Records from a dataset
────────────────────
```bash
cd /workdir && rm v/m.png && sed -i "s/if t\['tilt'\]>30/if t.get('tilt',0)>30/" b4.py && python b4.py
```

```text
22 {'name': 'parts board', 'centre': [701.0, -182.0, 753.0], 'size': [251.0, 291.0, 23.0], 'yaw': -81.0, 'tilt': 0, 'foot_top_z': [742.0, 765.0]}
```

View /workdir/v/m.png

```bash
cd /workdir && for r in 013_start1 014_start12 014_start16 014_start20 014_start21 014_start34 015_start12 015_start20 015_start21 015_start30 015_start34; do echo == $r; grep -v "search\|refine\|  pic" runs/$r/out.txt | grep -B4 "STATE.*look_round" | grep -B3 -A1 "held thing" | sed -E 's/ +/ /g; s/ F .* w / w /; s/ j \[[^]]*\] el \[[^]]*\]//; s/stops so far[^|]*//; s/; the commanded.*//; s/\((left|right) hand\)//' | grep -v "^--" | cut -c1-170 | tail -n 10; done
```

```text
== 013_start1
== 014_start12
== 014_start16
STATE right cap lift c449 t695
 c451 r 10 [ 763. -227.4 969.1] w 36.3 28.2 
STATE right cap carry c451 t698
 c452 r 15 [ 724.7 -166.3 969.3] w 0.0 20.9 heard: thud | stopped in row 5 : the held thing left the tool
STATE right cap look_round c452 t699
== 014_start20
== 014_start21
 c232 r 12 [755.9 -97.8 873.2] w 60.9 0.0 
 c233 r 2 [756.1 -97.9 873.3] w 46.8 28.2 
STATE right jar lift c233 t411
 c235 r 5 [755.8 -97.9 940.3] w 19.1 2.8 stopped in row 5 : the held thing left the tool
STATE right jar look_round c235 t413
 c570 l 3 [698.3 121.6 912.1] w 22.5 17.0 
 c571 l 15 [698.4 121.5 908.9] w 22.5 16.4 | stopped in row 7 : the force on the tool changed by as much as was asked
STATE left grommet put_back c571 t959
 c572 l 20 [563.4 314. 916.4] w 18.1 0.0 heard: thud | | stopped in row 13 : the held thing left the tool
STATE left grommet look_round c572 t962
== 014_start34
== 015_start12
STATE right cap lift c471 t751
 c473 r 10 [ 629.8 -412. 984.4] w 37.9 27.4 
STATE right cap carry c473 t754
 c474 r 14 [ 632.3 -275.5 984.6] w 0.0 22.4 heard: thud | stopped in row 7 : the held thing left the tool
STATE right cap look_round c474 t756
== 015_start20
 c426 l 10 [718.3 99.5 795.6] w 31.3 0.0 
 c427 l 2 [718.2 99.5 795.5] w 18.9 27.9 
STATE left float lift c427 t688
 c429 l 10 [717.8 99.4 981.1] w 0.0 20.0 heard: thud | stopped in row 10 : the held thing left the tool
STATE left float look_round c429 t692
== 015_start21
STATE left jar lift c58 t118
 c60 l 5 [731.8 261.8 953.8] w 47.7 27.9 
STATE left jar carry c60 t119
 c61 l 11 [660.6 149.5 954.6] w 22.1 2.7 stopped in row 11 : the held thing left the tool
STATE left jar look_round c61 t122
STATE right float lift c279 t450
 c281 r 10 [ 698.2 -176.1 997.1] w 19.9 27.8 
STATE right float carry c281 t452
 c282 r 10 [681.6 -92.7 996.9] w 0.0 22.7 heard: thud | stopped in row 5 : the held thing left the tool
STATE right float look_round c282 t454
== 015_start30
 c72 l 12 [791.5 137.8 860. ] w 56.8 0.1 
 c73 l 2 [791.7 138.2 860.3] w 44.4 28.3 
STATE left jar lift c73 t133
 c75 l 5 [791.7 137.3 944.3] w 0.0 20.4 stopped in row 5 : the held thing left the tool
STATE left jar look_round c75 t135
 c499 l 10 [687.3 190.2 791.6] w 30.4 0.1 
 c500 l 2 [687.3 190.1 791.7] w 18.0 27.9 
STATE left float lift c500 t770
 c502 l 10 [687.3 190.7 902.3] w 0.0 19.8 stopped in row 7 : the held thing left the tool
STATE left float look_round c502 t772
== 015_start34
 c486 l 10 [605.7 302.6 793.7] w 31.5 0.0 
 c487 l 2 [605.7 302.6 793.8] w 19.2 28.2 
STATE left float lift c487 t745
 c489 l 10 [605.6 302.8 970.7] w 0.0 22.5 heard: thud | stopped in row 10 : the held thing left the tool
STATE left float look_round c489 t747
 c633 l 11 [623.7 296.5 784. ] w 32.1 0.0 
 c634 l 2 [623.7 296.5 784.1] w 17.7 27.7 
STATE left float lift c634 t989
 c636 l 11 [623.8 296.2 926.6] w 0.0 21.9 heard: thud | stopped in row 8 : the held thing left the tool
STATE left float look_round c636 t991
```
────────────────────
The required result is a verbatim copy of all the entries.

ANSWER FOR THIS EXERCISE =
```bash
cd /workdir && rm v/m.png && sed -i "s/if t\['tilt'\]>30/if t.get('tilt',0)>30/" b4.py && python b4.py
```

```text
22 {'name': 'parts board', 'centre': [701.0, -182.0, 753.0], 'size': [251.0, 291.0, 23.0], 'yaw': -81.0, 'tilt': 0, 'foot_top_z': [742.0, 765.0]}
```

View /workdir/v/m.png

```bash
cd /workdir && for r in 013_start1 014_start12 014_start16 014_start20 014_start21 014_start34 015_start12 015_start20 015_start21 015_start30 015_start34; do echo == $r; grep -v "search\|refine\|  pic" runs/$r/out.txt | grep -B4 "STATE.*look_round" | grep -B3 -A1 "held thing" | sed -E 's/ +/ /g; s/ F .* w / w /; s/ j \[[^]]*\] el \[[^]]*\]//; s/stops so far[^|]*//; s/; the commanded.*//; s/\((left|right) hand\)//' | grep -v "^--" | cut -c1-170 | tail -n 10; done
```

```text
== 013_start1
== 014_start12
== 014_start16
STATE right cap lift c449 t695
 c451 r 10 [ 763. -227.4 969.1] w 36.3 28.2 
STATE right cap carry c451 t698
 c452 r 15 [ 724.7 -166.3 969.3] w 0.0 20.9 heard: thud | stopped in row 5 : the held thing left the tool
STATE right cap look_round c452 t699
== 014_start20
== 014_start21
 c232 r 12 [755.9 -97.8 873.2] w 60.9 0.0 
 c233 r 2 [756.1 -97.9 873.3] w 46.8 28.2 
STATE right jar lift c233 t411
 c235 r 5 [755.8 -97.9 940.3] w 19.1 2.8 stopped in row 5 : the held thing left the tool
STATE right jar look_round c235 t413
 c570 l 3 [698.3 121.6 912.1] w 22.5 17.0 
 c571 l 15 [698.4 121.5 908.9] w 22.5 16.4 | stopped in row 7 : the force on the tool changed by as much as was asked
STATE left grommet put_back c571 t959
 c572 l 20 [563.4 314. 916.4] w 18.1 0.0 heard: thud | | stopped in row 13 : the held thing left the tool
STATE left grommet look_round c572 t962
== 014_start34
== 015_start12
STATE right cap lift c471 t751
 c473 r 10 [ 629.8 -412. 984.4] w 37.9 27.4 
STATE right cap carry c473 t754
 c474 r 14 [ 632.3 -275.5 984.6] w 0.0 22.4 heard: thud | stopped in row 7 : the held thing left the tool
STATE right cap look_round c474 t756
== 015_start20
 c426 l 10 [718.3 99.5 795.6] w 31.3 0.0 
 c427 l 2 [718.2 99.5 795.5] w 18.9 27.9 
STATE left float lift c427 t688
 c429 l 10 [717.8 99.4 981.1] w 0.0 20.0 heard: thud | stopped in row 10 : the held thing left the tool
STATE left float look_round c429 t692
== 015_start21
STATE left jar lift c58 t118
 c60 l 5 [731.8 261.8 953.8] w 47.7 27.9 
STATE left jar carry c60 t119
 c61 l 11 [660.6 149.5 954.6] w 22.1 2.7 stopped in row 11 : the held thing left the tool
STATE left jar look_round c61 t122
STATE right float lift c279 t450
 c281 r 10 [ 698.2 -176.1 997.1] w 19.9 27.8 
STATE right float carry c281 t452
 c282 r 10 [681.6 -92.7 996.9] w 0.0 22.7 heard: thud | stopped in row 5 : the held thing left the tool
STATE right float look_round c282 t454
== 015_start30
 c72 l 12 [791.5 137.8 860. ] w 56.8 0.1 
 c73 l 2 [791.7 138.2 860.3] w 44.4 28.3 
STATE left jar lift c73 t133
 c75 l 5 [791.7 137.3 944.3] w 0.0 20.4 stopped in row 5 : the held thing left the tool
STATE left jar look_round c75 t135
 c499 l 10 [687.3 190.2 791.6] w 30.4 0.1 
 c500 l 2 [687.3 190.1 791.7] w 18.0 27.9 
STATE left float lift c500 t770
 c502 l 10 [687.3 190.7 902.3] w 0.0 19.8 stopped in row 7 : the held thing left the tool
STATE left float look_round c502 t772
== 015_start34
 c486 l 10 [605.7 302.6 793.7] w 31.5 0.0 
 c487 l 2 [605.7 302.6 793.8] w 19.2 28.2 
STATE left float lift c487 t745
 c489 l 10 [605.6 302.8 970.7] w 0.0 22.5 heard: thud | stopped in row 10 : the held thing left the tool
STATE left float look_round c489 t747
 c633 l 11 [623.7 296.5 784. ] w 32.1 0.0 
 c634 l 2 [623.7 296.5 784.1] w 17.7 27.7 
STATE left float lift c634 t989
 c636 l 11 [623.8 296.2 926.6] w 0.0 21.9 heard: thud | stopped in row 8 : the held thing left the tool
STATE left float look_round c636 t991
```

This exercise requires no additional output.